Restavam poucas horas para o final da prova, Shelby tinha carros nas duas primeiras posições e a única Ferrari que ainda estava na prova estava muito atrás. Assim, no último reabastecimento e troca de pilotos, Carroll Shelby resolve comunicar aos seus pilotos que eles devem abrandar o ritmo e evitar uma disputa entre si. Ele queria garantir todas as posições no pódio com seus carros – um GT40 da Holman & Moody, famoso time de Nascar, estava em terceiro.

Vale lembrar que Henry Ford II estava presente no autódromo: ele havia sido agraciado pela organização com a honra de agitar a bandeirada de largada.

Os responsáveis da Ford idealizaram uma chegada bem cheia de plasticidade, para tirarem vantagens em termos publicitários: fazer os três carros cortarem a linha de chegada em formação em “V” – o célebre V da vitória. Os carros 1 e 2 estavam na mesma volta, e a distancia entre eles era cerca de 200 de metros.

A Miles é sinalizado, dos boxes, que reduza o andamento para “esperar” por McLaren e Ronnie Bucknum, no terceiro carro, e assim terminarem em formação. E terminaram.

Com o carro 1 à frente, seguido do 2 e do 5. Veio então a polemica: a distância que separava o carro 1 do 2, à chegada, era inferior em vinte metros ao que os separava na linha de partida. Logo, logicamente, e por força de um regulamento próprio de Le Mans, ao fim de 24 horas de prova a equipa de Amon/McLaren tinha percorrido mais 20 metros que Hulme/Miles na bandeirada. E como a classificação era pela distância percorrida, foram eles declarados os vencedores pela organização.

Miles, claro, não gostou. Ele tinha reduzido o andamento por indicação de Shelby, e automaticamente acusa o diretor e os dirigentes da Ford de tê-lo posto no segundo lugar, pois que, pessoalmente, desconhecia essa questão técnica do regulamento.

Miles fez uma carta com alta dose de ressentimento acusando a Ford traição após anos de dedicação ao desenvolvimento daquele carro. Ele lembrou que o seu desejo era ser reconhecido com a possibilidade de vencer a tripla coroa das provas de “endurance”: Le Mans, Sebring e Daytona, e que ele foi ignorado.

Muito se escreveu sobre o assunto e, ainda hoje, não se sabe 100% do acontecido. Os responsáveis da Ford afirmaram que, quando souberam do regulamento, já era tarde para avisar os dois pilotos, que já estavam em formação e nos minutos finais. Assim, atiraram a responsabilidade da decisão para cima da Organização da prova.

De qualquer forma, fotos e filmes da época mostram o carro de McLaren cruzando em primeiro, no que Miles justificou que quando ele entendeu que a equipe não queria sua vitória, ele resolveu tirar ainda mais o pé deixando o carro de McLaren cruzar em primeiro.

Mas Henry Ford II, a quem pouco importava qual de seus carros ia vencer, estava exultante com o triunfo de sua equipe e da forma esmagadora que obteve.

Bem chegamos a um ponto que você leitor deve estar pensando sobre o que falei lá no inicio sobre o estouro do champanhe? Não caro amigo leitor, não aconteceu nada nesse sentido nesse pódio.

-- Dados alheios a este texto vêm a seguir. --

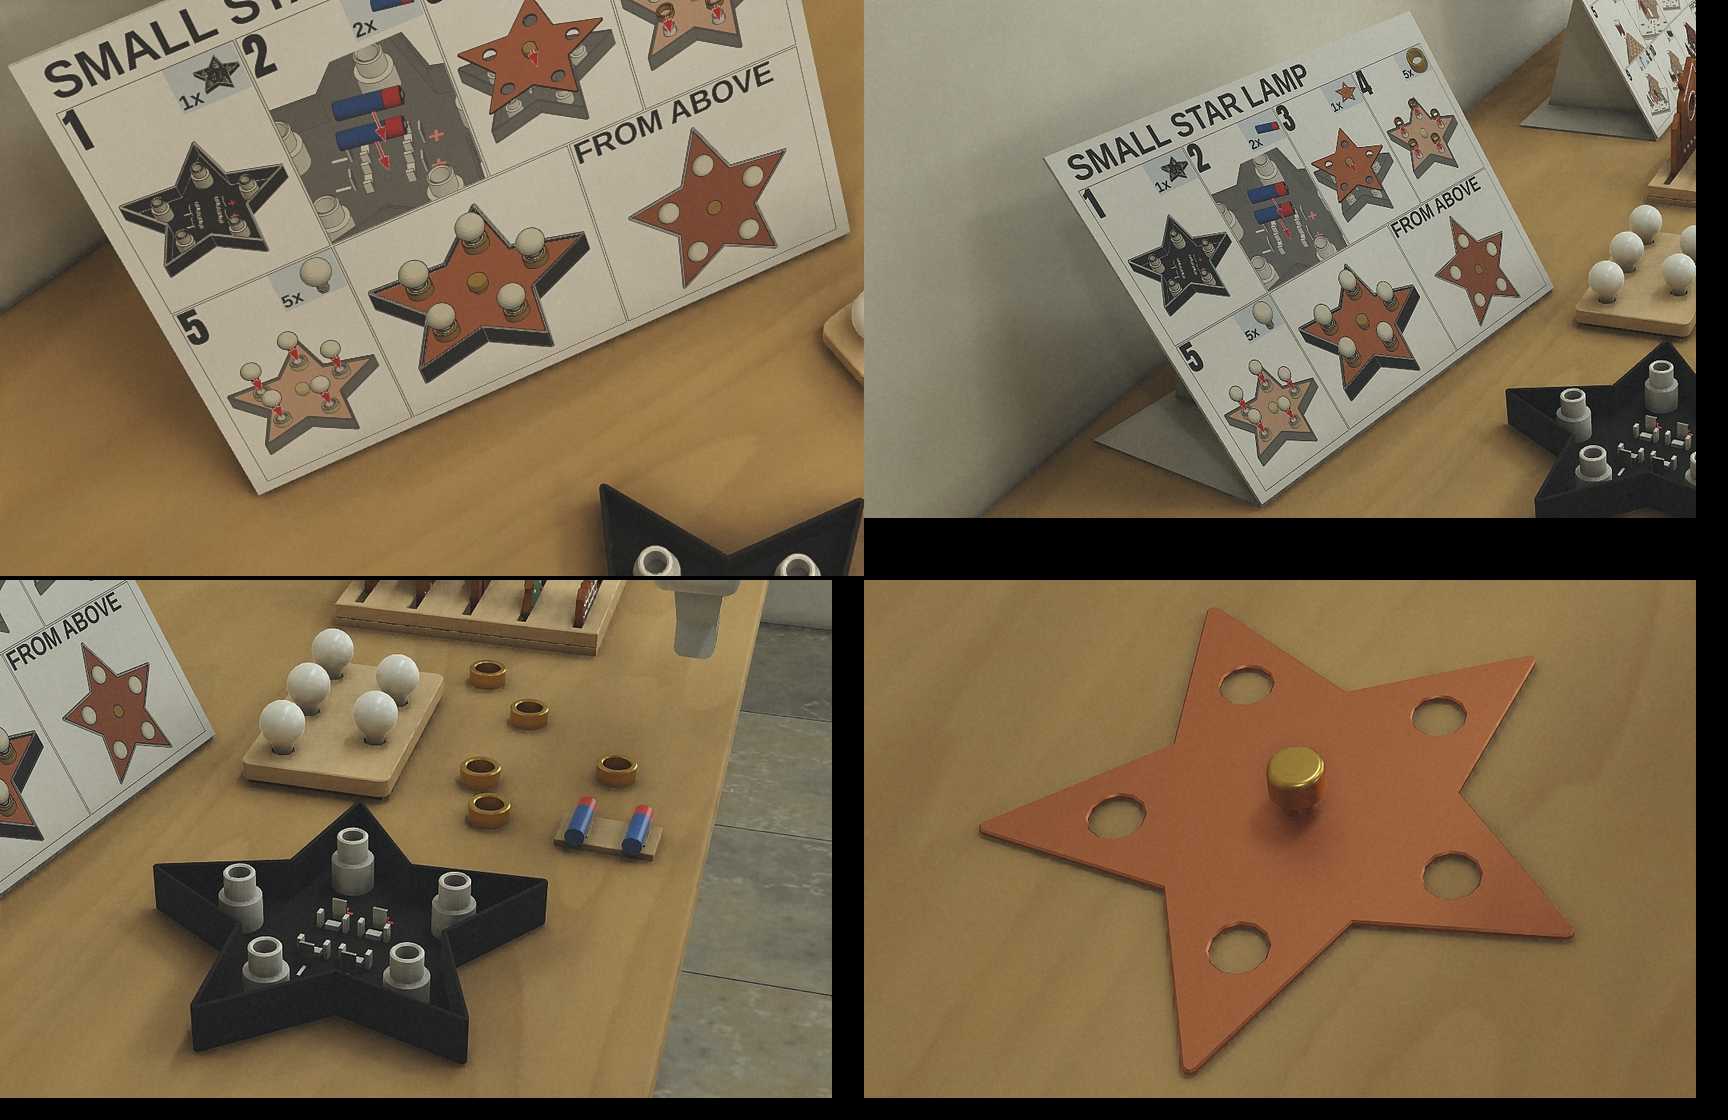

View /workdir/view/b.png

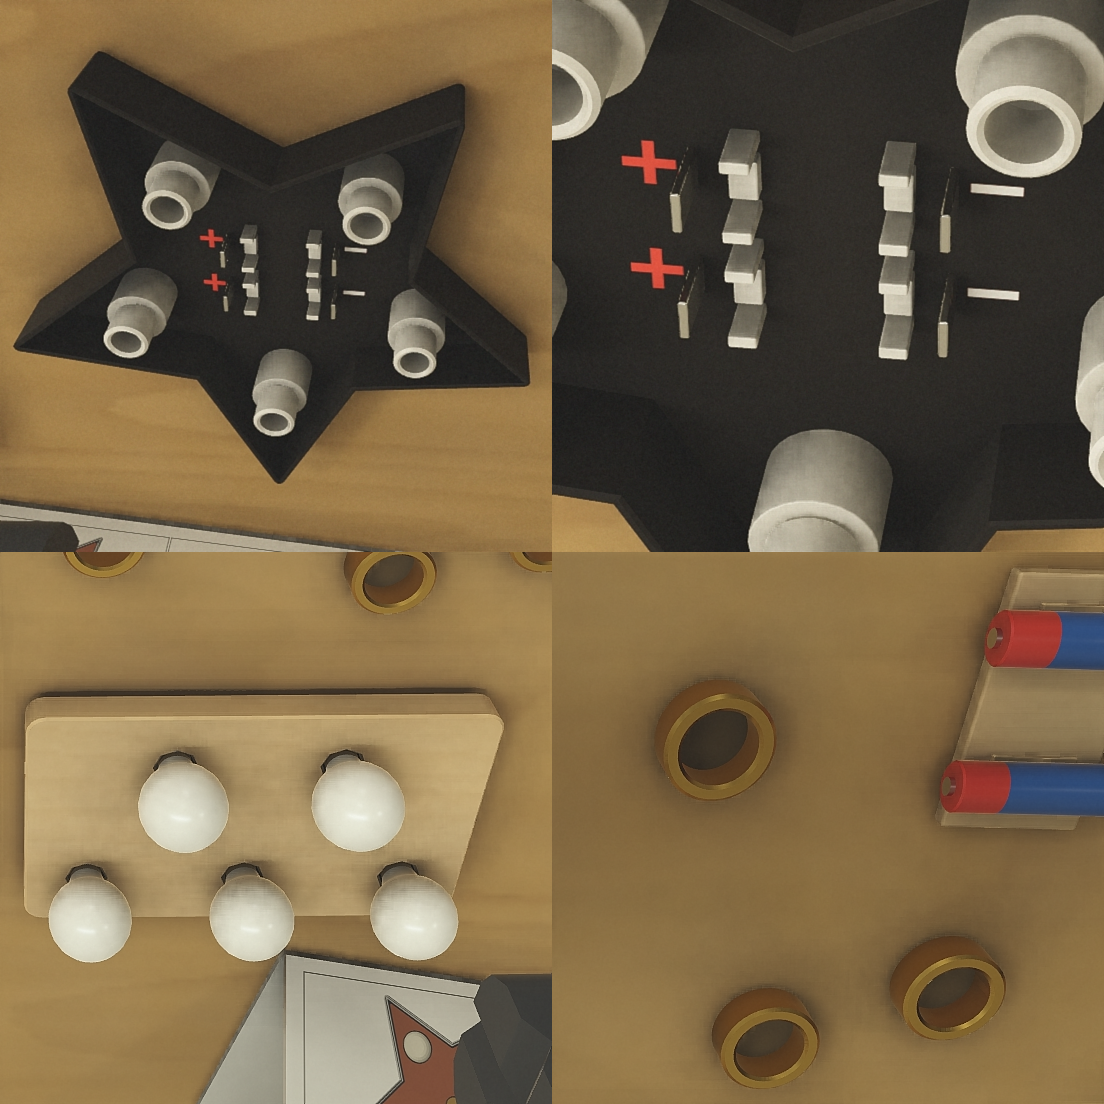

No ótimo livro Go Like Hell, que conta a guerra entre Ford e a Ferrari, consta que enquanto McLaren, Amon e o Sr. Ford saboreavam comportadamente uma taça de champanhe, Miles, num canto dos boxes, tinha na mão um copo de Heineken…

Até agora também não mencionei que o americano Dan Gurney foi um dos pilotos da equipe Shelby-Ford naquela prova. Ele marcou a pole com o carro #3, liderou uma parte da prova, mas havia abandonado por conta de um radiador furado. No final ele estava na multidão que assistia a festa da Ford. Naquele momento era apenas um espectador, como Miles, sem, claro, estar furioso.

Na sequência houve o pódio pela categoria “B”, vencida pelo Porsche 906 Carrera, da dupla Jo Siffert e Colin Davis. Fazia muito calor naquele horário e enquanto eles esperaram a sua vez de subir ao pódio, acontece um incidente curioso.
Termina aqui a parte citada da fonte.